La question de l’éducation des filles et des femmes

« Ce forum doit être une pierre dans le grand édifice de l’éducation », avait espéré Yamina Benguigui en ouverture. C’est lors d’un deuxième échange que les intervenants ont réfléchi aux manières de mieux assurer l’éducation des filles et des femmes dans les pays francophones, de l’alphabétisation à l’enseignement supérieur. Pour Aïcha Bah Diallo, ancienne Directrice Education à l’Unesco et Vice-présidente du forum des Educatrices Africaines (FAWE), le « vrai scandale », c’est l’accès limité des jeunes Africains au secondaire : « Seulement 6% des étudiants en Afrique accèdent à l’enseignement supérieur et seulement, dont seulement un tiers sont des filles », a-t-elle regretté. 
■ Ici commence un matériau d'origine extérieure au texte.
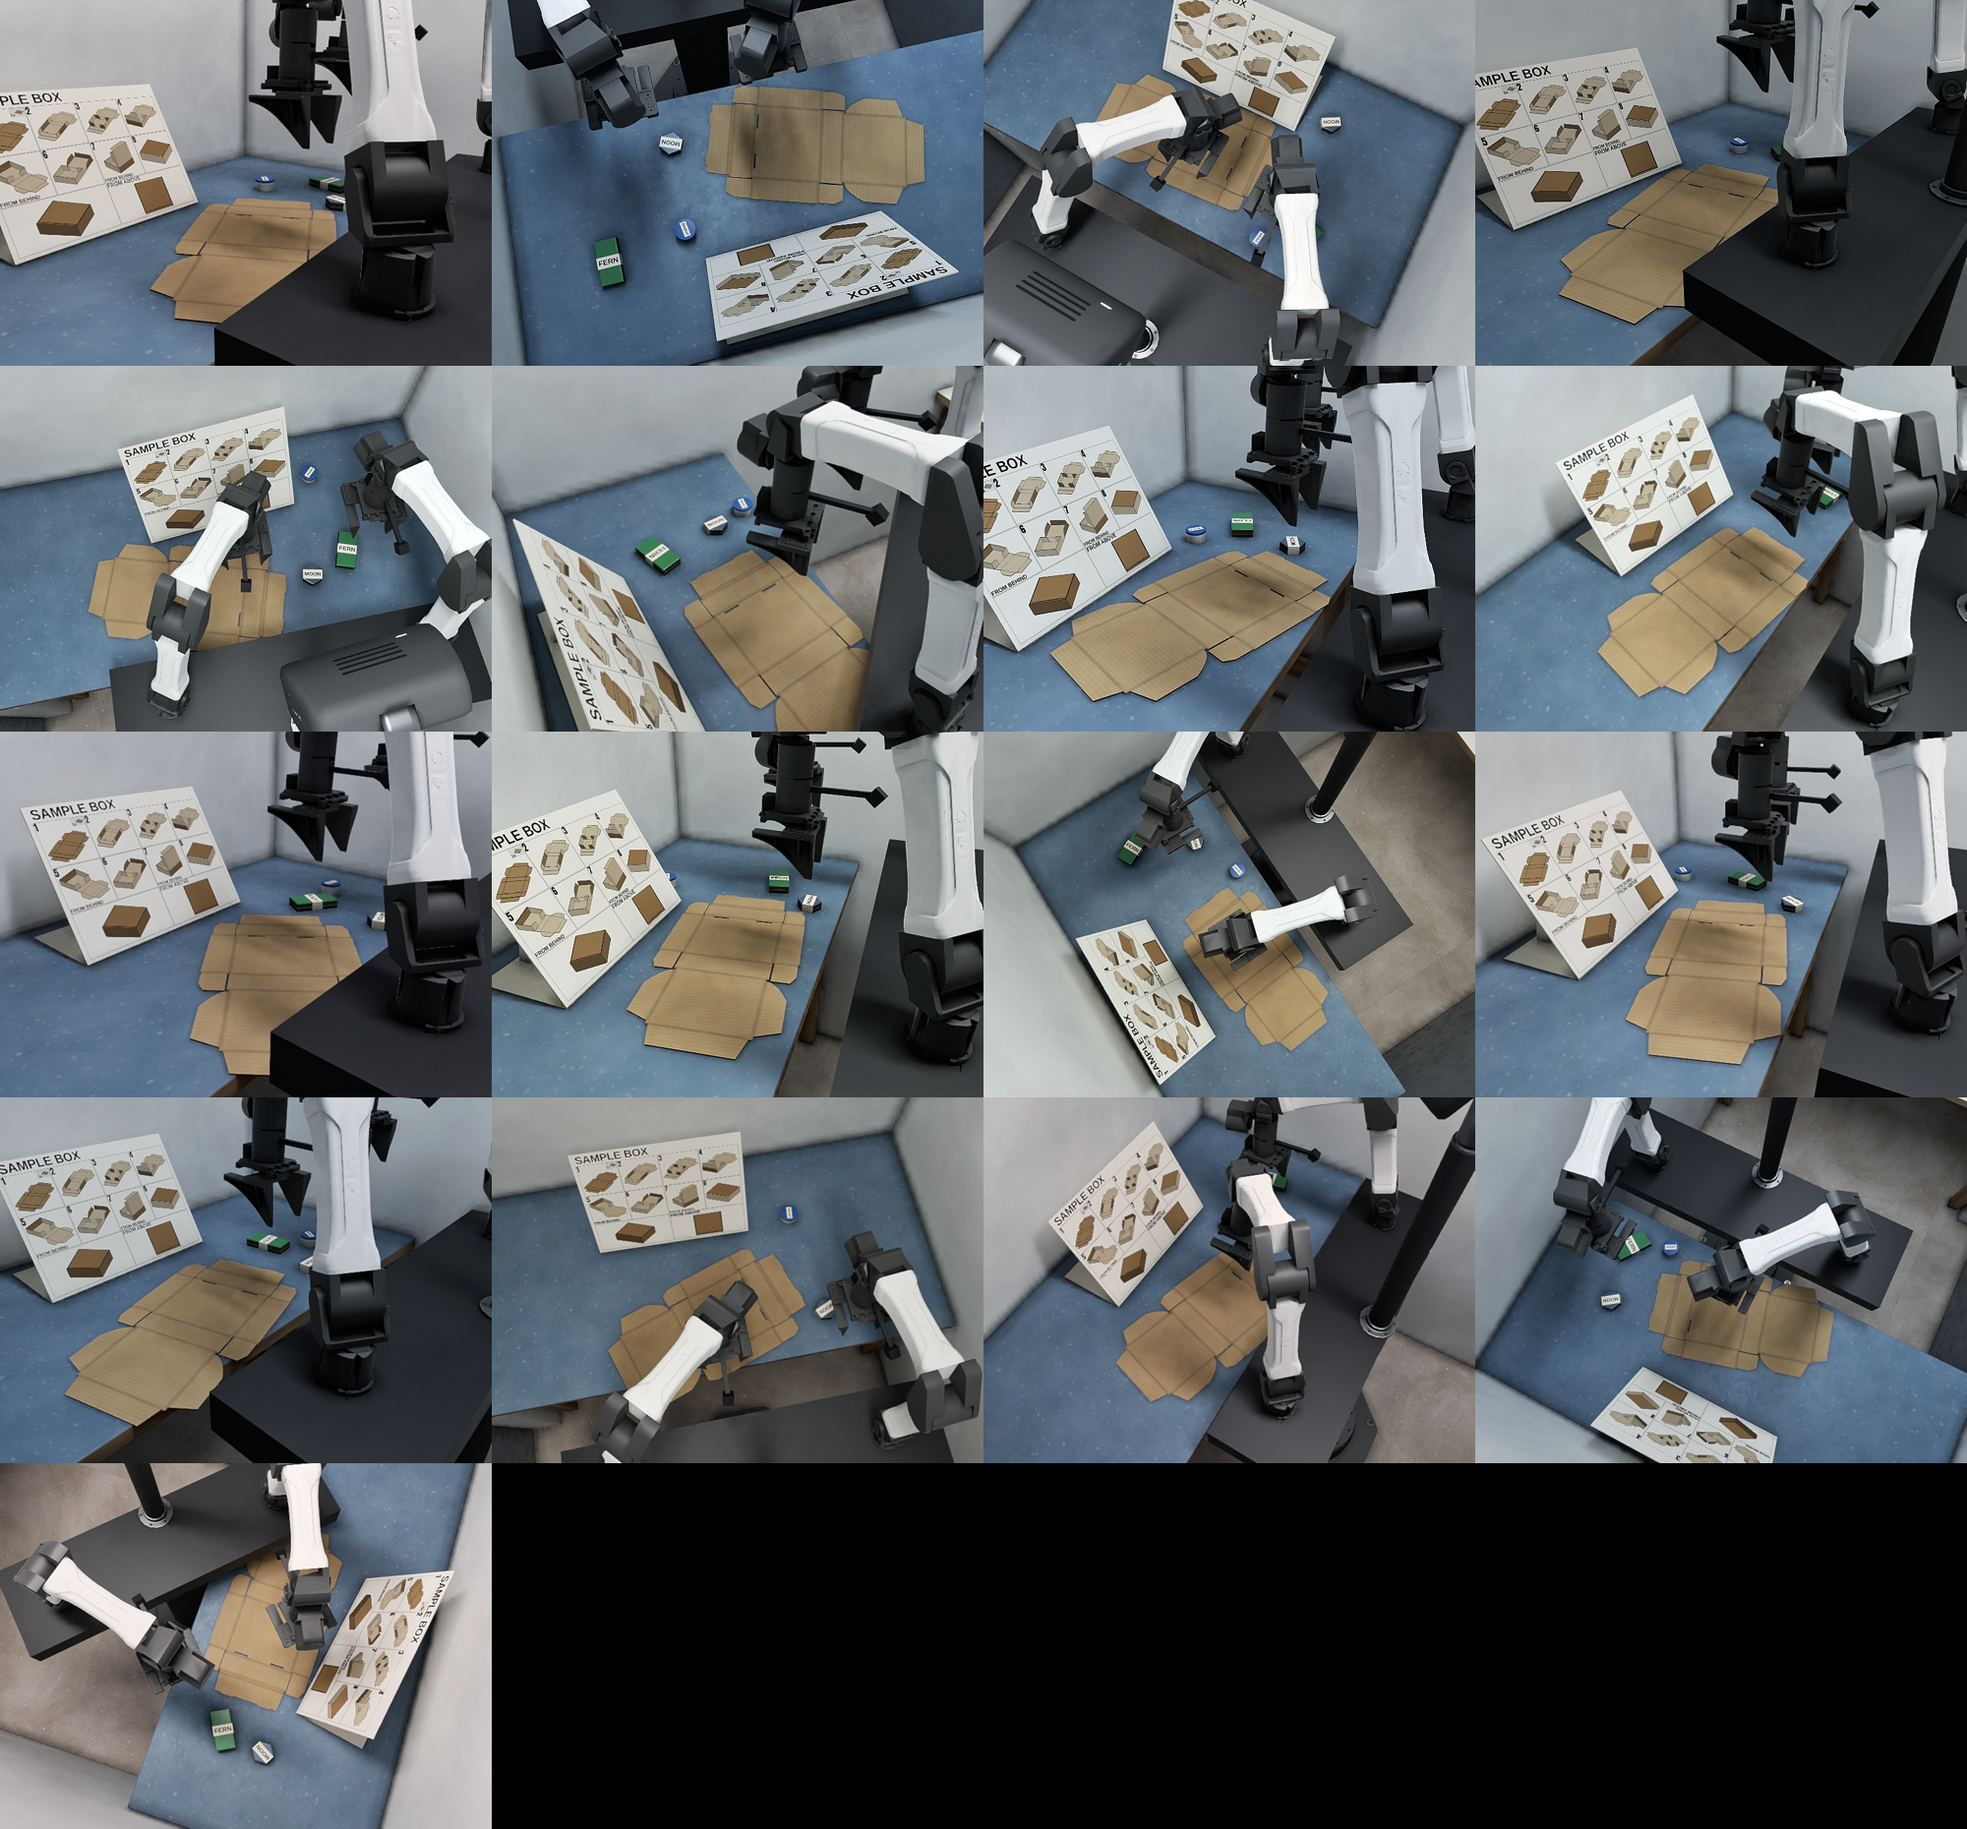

L’importance des violences dans les écoles sont telles que les jeunes filles ont du mal à passer du primaire ou secondaire« Elles sont victimes de harcèlement sexuel par les professeurs ou par les élèves. « Trop c’est trop. Profitons de ce forum pour nous mobiliser, mener des campagnes, combattre cette violence faites aux femmes ». Et la première violence, c’est justement de ne pas « pouvoir aller à l’école, de ne pas pouvoir continuer ses études et de ne pas avoir d’emploi fiable ».